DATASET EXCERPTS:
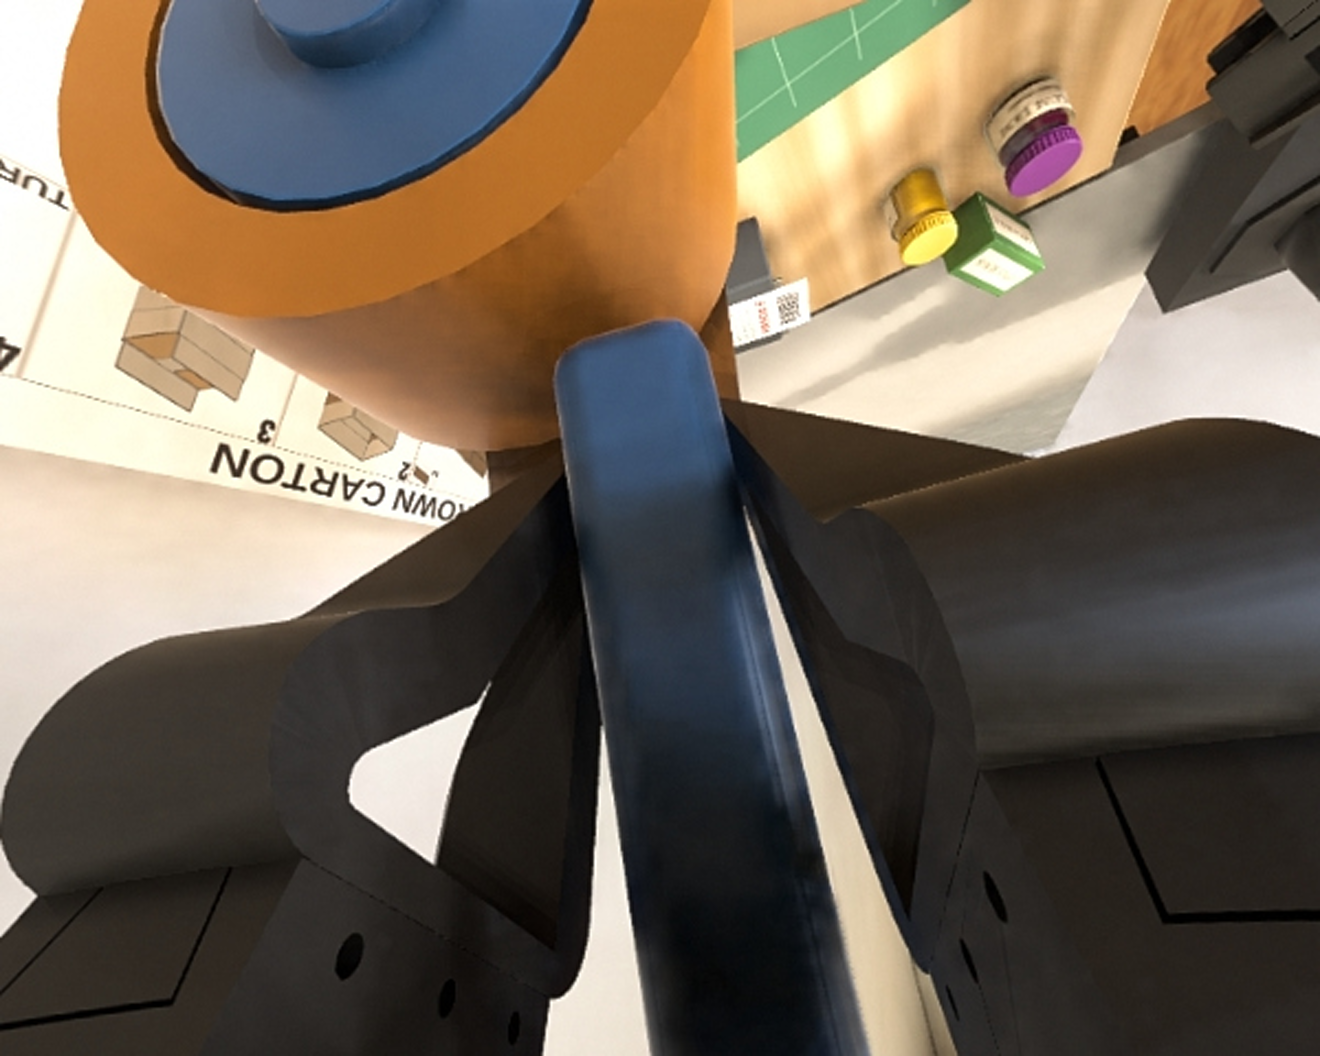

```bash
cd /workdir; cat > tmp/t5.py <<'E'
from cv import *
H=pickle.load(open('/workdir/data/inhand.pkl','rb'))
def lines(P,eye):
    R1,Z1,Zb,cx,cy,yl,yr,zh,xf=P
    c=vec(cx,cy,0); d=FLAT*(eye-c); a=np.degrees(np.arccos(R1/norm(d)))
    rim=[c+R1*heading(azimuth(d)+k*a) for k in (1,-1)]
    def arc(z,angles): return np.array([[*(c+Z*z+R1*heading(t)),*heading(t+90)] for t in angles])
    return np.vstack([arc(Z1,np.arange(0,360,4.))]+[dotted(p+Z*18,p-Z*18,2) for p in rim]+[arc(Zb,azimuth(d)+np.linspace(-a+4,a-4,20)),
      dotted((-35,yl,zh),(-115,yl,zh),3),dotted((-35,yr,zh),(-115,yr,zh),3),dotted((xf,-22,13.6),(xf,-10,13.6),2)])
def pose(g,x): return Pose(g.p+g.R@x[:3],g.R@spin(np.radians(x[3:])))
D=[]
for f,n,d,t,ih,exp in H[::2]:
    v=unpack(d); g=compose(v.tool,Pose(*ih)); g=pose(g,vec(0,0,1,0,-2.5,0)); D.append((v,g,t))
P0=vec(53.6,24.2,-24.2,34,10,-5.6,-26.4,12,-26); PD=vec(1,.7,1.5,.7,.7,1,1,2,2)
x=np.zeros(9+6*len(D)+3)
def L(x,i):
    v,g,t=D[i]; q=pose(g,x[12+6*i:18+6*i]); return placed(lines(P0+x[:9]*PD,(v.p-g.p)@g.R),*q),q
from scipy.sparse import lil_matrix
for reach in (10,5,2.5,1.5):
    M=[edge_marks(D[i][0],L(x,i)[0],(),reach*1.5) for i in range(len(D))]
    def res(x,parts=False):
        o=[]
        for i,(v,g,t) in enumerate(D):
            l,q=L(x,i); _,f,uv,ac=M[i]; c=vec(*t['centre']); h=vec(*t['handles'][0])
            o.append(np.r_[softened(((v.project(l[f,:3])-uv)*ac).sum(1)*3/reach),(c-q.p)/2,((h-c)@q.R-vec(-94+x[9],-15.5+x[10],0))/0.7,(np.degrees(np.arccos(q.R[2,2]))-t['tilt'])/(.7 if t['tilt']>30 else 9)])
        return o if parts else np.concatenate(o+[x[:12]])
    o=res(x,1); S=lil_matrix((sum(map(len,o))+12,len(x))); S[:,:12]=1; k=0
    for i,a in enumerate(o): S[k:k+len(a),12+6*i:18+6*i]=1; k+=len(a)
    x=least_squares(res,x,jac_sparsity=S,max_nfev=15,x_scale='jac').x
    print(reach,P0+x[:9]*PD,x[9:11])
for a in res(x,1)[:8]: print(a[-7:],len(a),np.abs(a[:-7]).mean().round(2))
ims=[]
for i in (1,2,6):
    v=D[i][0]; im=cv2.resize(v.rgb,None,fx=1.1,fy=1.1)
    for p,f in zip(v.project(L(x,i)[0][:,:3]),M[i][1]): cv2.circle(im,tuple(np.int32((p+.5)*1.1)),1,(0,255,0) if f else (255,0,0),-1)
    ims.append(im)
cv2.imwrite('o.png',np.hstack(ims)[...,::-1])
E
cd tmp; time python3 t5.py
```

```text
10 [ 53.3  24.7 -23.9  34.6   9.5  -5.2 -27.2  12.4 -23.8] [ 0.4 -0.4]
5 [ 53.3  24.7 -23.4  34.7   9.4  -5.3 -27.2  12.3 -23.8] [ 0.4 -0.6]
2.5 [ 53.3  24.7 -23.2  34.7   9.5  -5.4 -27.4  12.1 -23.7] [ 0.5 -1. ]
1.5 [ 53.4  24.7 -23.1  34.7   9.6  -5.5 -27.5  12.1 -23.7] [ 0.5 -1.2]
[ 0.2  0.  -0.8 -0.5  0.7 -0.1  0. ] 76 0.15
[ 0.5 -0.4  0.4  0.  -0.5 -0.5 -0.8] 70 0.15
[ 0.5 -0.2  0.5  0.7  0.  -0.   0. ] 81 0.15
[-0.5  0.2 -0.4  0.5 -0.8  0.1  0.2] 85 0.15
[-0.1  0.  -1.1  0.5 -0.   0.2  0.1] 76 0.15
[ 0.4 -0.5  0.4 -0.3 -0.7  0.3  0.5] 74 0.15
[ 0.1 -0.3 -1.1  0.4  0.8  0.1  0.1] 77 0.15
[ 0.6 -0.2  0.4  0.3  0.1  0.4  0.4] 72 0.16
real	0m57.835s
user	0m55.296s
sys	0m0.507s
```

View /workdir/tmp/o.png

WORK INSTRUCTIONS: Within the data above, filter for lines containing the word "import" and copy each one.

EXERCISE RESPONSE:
from cv import *
from scipy.sparse import lil_matrix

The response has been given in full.